Thursday, January 17, 2019

Hard to Miss

Ants once crawled all over these
nasturtiums. Now they're gone,
without any steps taken by me.
Two months ago the NY Times brought attention to a phenomenon that scientists have been observing for years: vanishing insect populations.
a whole insect world might be quietly going missing, a loss of abundance that could alter the planet in unknowable ways....

a [2017] paper by an obscure German entomological society had brought the problem of insect decline into sharp focus. The German study found that, measured simply by weight, the overall abundance of flying insects in German nature reserves had decreased by 75 percent over just 27 years. If you looked at midsummer population peaks, the drop was 82 percent...

the study brought forth exactly the kind of longitudinal data they had been seeking, and it wasn’t specific to just one type of insect. The numbers were stark, indicating a vast impoverishment of an entire insect universe, even in protected areas where insects ought to be under less stress. The speed and scale of the drop were shocking even to entomologists who were already anxious about bees or fireflies or the cleanliness of car windshields.
Santa Cruz Monarch butterfly (Chron photo)
Species extinctions get the headlines, but perhaps more worrisome is defaunation ("the loss of individuals, the loss of abundance, the loss of a place’s absolute animalness"). Insect populations are down more than 75% in places that have been studied, a likely factor in the observed declines in fish, birds, and other animals in the food chain. Some worry that the decline in insects will result in the sudden collapse of eco-systems.

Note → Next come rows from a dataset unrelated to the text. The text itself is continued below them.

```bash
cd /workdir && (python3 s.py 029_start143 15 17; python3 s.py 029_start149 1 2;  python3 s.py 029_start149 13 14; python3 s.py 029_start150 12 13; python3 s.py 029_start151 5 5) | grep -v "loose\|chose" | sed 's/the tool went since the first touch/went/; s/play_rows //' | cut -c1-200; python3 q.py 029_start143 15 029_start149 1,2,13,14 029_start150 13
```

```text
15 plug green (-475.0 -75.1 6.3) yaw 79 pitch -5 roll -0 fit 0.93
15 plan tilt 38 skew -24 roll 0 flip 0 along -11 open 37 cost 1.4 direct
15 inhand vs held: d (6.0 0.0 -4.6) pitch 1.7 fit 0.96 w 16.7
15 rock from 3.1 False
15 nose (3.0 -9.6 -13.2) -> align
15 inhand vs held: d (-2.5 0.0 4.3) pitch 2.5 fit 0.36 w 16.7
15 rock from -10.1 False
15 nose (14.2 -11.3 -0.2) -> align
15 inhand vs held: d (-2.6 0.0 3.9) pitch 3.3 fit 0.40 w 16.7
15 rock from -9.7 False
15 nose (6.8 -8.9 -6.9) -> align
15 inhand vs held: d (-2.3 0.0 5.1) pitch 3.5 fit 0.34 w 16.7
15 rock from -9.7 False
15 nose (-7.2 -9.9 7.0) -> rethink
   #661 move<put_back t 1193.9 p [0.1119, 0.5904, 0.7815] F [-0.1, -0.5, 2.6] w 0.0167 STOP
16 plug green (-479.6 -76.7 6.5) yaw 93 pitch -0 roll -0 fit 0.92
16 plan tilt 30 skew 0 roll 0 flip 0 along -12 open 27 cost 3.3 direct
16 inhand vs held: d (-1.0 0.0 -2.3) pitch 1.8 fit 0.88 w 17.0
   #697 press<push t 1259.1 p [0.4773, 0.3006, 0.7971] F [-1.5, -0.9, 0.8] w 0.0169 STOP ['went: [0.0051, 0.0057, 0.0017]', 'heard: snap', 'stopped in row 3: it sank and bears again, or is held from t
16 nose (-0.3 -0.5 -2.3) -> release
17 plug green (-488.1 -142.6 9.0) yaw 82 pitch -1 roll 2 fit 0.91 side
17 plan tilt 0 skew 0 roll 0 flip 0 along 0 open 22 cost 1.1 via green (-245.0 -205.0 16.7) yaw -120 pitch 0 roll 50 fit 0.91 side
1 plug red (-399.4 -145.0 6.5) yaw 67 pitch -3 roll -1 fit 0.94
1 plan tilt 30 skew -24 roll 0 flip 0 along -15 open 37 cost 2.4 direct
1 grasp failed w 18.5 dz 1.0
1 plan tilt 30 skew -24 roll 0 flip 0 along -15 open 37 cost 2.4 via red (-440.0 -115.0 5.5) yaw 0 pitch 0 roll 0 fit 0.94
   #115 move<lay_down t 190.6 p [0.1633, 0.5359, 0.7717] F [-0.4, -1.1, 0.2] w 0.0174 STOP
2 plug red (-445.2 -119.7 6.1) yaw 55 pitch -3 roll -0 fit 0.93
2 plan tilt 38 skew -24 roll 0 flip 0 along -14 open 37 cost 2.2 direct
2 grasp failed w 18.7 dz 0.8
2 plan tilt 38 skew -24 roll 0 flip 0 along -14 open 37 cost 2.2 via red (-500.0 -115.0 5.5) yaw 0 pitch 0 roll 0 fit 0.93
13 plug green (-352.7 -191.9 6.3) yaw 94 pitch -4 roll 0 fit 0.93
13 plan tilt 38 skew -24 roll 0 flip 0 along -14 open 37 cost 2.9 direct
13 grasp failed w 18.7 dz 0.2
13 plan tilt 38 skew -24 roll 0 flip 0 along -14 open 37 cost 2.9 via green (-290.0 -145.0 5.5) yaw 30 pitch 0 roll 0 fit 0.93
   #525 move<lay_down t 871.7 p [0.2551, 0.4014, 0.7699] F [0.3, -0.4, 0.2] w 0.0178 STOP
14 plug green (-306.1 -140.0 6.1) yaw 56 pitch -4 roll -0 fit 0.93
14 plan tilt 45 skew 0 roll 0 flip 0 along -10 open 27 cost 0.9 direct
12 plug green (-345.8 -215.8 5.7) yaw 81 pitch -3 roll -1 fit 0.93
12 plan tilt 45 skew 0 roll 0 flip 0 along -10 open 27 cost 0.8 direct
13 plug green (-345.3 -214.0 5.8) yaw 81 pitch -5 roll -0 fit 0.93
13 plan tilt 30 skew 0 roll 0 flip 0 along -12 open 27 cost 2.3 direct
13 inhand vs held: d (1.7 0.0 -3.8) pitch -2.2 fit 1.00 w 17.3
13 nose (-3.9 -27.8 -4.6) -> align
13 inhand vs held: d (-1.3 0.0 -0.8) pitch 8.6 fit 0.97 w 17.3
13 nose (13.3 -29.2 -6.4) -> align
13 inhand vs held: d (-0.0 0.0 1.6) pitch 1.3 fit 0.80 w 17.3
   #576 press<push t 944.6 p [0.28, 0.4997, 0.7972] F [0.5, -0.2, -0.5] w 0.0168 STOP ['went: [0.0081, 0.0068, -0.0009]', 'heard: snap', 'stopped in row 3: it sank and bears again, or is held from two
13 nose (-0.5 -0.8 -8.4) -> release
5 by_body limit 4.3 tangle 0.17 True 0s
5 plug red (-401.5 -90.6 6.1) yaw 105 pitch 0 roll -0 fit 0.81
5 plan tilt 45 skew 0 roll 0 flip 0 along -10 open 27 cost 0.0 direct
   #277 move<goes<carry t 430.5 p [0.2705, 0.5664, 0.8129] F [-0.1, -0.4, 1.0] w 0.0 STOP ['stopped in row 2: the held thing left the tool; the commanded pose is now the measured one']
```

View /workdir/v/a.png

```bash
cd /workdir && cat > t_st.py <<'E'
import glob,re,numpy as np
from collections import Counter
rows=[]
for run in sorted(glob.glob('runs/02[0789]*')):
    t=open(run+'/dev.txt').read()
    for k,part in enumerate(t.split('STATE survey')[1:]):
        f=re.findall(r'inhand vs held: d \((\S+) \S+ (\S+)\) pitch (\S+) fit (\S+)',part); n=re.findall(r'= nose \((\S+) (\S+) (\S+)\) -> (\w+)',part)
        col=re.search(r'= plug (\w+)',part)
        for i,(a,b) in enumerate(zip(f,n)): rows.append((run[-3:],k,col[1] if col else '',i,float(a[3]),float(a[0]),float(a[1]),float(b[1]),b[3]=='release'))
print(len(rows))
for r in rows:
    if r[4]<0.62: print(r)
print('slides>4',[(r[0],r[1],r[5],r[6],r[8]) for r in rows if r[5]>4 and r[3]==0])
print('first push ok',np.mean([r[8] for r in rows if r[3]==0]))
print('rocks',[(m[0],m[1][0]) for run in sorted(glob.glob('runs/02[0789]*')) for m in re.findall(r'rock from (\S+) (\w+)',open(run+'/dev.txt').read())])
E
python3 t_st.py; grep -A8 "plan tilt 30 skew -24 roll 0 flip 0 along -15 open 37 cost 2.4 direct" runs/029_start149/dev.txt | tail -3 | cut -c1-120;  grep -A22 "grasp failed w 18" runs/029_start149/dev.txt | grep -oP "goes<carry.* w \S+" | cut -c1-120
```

According to the article the primary reason for the "insect apocalypse", unsurprisingly, is man. Herbicides, pesticides, habitat destruction, and climate change have all been posited as causes. While some alarmists are predicting imminent disaster, most responsible scientists acknowledge that we are just at the beginning of understanding the extent and ramifications of the problem.

Meanwhile, we can all mourn the loss of monarch butterflies.